Single by Bobby Goldsboro

from the album The Bobby Goldsboro Album
- B-side: "Hello Loser"
- Released: November 18, 1963
- Recorded: October 17, 1963
- Studio: Bell Sound (New York City)
- Genre: Traditional pop
- Length: 2:35
- Label: United Artists Records
- Songwriter: Bobby Goldsboro
- Producer: Jack Gold

Bobby Goldsboro singles chronology
| "That's What Love Will Do" (1963) | "See the Funny Little Clown" (1963) | "Whenever He Holds You" (1964) |

= See the Funny Little Clown =

"See the Funny Little Clown" is a song written and sung by Bobby Goldsboro, which he recorded on October 17, 1963 and released on November 18, 1963. In 1964, the song spent 13 weeks on the Billboard Hot 100 chart, peaking at No. 9, while reaching No. 3 on Billboard's Middle-Road Singles chart, No. 10 on the Cash Box Top 100, and No. 30 on Canada's CHUM Hit Parade.

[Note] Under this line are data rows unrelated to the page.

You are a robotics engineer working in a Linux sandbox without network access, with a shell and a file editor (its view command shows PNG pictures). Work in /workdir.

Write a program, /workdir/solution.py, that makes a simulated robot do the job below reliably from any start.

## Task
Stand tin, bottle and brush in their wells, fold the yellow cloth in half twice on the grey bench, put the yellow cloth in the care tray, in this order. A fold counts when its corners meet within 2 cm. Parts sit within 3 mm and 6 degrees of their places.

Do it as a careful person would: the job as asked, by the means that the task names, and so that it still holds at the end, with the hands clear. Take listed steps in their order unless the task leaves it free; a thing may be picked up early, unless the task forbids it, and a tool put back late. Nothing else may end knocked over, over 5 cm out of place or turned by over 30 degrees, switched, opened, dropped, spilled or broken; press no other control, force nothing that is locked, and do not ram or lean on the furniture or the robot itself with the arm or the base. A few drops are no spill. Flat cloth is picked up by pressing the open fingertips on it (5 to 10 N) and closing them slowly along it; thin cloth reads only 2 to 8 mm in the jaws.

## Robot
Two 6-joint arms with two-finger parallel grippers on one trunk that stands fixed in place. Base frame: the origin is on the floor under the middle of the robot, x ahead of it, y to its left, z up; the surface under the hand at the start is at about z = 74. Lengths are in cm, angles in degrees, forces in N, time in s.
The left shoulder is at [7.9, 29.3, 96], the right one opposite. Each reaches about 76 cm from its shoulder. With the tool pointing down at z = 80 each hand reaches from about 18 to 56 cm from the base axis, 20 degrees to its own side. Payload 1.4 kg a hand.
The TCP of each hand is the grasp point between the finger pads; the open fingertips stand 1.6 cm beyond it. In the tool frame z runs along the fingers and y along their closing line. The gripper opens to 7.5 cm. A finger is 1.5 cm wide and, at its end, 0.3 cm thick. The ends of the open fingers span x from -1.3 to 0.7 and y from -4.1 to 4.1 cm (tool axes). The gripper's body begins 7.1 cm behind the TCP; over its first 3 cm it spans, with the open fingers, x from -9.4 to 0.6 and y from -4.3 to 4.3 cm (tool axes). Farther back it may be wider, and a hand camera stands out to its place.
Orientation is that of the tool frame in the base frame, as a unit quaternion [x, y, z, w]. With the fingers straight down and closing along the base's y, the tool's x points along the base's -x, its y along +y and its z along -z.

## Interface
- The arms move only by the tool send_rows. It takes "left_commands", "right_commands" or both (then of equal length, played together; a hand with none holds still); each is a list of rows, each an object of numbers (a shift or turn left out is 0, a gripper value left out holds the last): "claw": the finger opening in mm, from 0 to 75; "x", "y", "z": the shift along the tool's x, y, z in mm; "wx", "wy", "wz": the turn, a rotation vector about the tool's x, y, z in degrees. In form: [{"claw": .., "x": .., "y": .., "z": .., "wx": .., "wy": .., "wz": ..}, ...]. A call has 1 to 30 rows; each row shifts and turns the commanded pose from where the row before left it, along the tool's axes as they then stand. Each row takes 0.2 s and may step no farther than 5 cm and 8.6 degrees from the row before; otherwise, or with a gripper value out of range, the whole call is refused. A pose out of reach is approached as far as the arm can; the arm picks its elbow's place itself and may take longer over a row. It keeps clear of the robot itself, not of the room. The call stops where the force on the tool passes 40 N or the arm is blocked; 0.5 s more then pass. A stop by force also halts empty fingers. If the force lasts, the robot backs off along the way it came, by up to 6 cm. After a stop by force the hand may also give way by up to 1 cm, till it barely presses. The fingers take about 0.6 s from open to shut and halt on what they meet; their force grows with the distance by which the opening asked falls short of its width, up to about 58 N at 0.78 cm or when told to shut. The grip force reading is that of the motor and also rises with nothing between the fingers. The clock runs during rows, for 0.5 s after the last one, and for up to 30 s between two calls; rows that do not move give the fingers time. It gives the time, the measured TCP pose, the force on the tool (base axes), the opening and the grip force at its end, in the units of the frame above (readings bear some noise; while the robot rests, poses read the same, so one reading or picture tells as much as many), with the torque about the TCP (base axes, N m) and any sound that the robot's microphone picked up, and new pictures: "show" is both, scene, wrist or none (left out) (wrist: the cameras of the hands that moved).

The song was ranked No. 90 on the Cash Box "Top 100 Chart Hits of 1964."

==Background==
This song deals about himself, who is hopelessly in love with a woman, even when he tried to be funny with himself, in order to attract the woman's attention. It is in the last line, that the narrator states that it is he, who is that sad and funny little clown.

==Chart performance==

| Chart (1964) | Peak position |
|---|---|
| US Billboard Hot 100 | 9 |
| US Billboard Middle-Road Singles | 3 |
| US Cash Box Top 100 | 10 |
| Canada - CHUM Hit Parade | 30 |

==Cover versions==
- Billie Jo Spears released a cover of "See the Funny Little Clown" in 1974, with her version reaching No. 80 on Billboard's Hot Country chart.